For most children, communication development and learning occur through vision and hearing. Because deafblindness limits access to auditory and visual information, children who are deafblind require educational services individualized to their own learning styles and abilities. Most also have one or more additional disabilities or medical conditions, further intensifying educational support needs.
In recognition of the complexity of the disability, the U.S. Congress has authorized programs for children who are deafblind as part of education legislation since the late 1960s. NCDB and state deafblind projects are the most current programs—funded under the Individuals with Disabilities Education Act.
NCDB and the state deafblind projects exist to help increase the knowledge and skills of educators and families who work with children who are deafblind and create sustainable services through systems change.
Most of NCDB’s services are aligned with four national initiatives designed to address key needs of children with deafblindness, their families, and service providers.
NCDB's technical assistance (TA) refers to a variety of activities, such as information, training, consultation, and coaching designed to support state deafblind projects as they work with practitioners, agencies, and families to address the intense educational needs of children who are deafblind. Read more about NCDB's services to state deafblind projects →
NCDB also provides TA to some additional entities, including national family organizations.

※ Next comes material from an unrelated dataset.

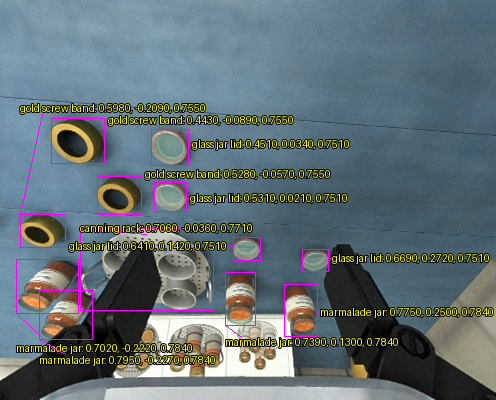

Our information services involve both information dissemination and product development to serve two key purposes:
- Resources and tools that support state deafblind project activities
- Information about deafblindness and high-quality instructional practices for families and practitioners
These are made available via this website and through library services provided in collaboration with Perkins School for the Blind. Go to the Info Center →
National Child Count
NCDB compiles data about children with deafblindness collected by state deafblind projects and publishes an annual report. The report provides valuable information to inform the design and delivery of TA, research needs, and personnel training. Access the National Child Count →
Identification and Referral
This initiative provides assistance and tools that help state deafblind projects increase identification and referral in their states, so that families, early interventionists, and educators can receive the information and support they need to provide appropriate early intervention and special education services.
Interveners and Qualified Personnel
Activities in this initiative are designed to build the knowledge and skills of educators serving children who are deafblind through expansion of personnel development opportunities and adoption of interveners and teachers of the deafblind.
This initiative supports state deafblind projects and national family organizations in their provision of services that help families acquire the knowledge and skills required to effectively partner with service providers and advocate for their children's needs.
The Transition Initiative supports state deafblind projects in improving services and outcomes for youth who are deafblind and strengthens partnerships between the projects and national agencies, including the Helen Keller National Center.